On the Brazilian fuel pricing model, Decio Oddone, general director of the National Petroleum, Natural Gas and Biofuel Agency, or ANP, said fossil fuel pricing is the driver for renewable fuels prices.
"The geopolitical risk in the Saudi region will increase the premium risk and could attract more investment in the Brazilian refineries," Oddone said, referring to Petrobras' disinvestment plan.
The fuel pricing model in Brazil hasn't been clear to all, and transparency on prices has recently made gains.
Since November 2018, the ANP started using Platts Import Price Parity for gasoline and diesel from USGC delivered in five Brazilian ports as a reference for the fuel market.
Market leaders, the regulatory agency ANP and producing associations agreed that tax evasion is a problem and that tools to avoid fiscal fraud in the Brazilian fuel market need to be developed.
The Brazilian states can apply different ICMS goods and services taxes and for ethanol fuel it ranges from 12% in Sao Paulo state to 32% in Rio de Janeiro state, while for gasoline it ranges from 25% to 34%.
"Instead of a percentage over the fuel price, a fixed tax cost for ICMS would facilitate the market trade," Oddone said.
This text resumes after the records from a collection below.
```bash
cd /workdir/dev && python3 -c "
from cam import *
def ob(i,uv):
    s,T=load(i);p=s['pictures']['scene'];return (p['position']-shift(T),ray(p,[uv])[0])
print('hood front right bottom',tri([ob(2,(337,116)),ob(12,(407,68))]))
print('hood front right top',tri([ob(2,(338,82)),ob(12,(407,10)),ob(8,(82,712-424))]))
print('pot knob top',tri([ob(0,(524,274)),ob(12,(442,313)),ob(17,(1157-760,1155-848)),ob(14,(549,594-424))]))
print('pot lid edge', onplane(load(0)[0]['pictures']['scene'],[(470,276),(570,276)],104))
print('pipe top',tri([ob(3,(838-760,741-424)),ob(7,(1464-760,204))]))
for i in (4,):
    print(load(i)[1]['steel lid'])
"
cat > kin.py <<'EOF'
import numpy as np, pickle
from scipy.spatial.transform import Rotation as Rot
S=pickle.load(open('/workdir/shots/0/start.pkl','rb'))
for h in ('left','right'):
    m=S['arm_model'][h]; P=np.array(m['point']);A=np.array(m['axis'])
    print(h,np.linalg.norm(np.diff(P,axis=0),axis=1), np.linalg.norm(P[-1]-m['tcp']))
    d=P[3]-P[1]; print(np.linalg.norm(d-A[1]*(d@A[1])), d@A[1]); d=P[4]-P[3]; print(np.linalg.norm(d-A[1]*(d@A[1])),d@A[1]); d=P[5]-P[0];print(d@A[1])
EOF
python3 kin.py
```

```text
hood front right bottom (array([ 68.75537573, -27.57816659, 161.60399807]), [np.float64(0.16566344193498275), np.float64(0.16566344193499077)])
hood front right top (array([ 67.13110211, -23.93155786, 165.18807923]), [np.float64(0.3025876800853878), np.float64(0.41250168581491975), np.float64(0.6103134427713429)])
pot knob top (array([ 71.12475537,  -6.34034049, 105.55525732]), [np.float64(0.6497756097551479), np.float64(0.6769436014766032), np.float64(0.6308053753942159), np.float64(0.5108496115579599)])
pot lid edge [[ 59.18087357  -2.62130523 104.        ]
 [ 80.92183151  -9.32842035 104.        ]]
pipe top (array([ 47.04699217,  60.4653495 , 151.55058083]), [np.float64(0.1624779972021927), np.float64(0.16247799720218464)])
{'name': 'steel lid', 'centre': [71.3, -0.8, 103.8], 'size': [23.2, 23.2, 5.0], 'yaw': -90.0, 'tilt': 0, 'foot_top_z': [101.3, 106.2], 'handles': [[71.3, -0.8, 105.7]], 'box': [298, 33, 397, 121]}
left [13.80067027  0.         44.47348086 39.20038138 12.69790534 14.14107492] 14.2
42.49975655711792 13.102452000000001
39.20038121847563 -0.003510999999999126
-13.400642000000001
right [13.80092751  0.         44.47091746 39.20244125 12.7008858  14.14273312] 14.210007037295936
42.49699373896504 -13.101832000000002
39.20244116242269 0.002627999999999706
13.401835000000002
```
Also, Pernambuco and Alagoas producers are pushing for the right to to sell ethanol directly to fuel retailers without doing so through distribution companies. Their main arguments were that the short distances between producing areas and the main regional fuel hubs could facilitate a new trading model for North-Northeast mills and bring lower prices at the pump for consumers and higher returns for producers.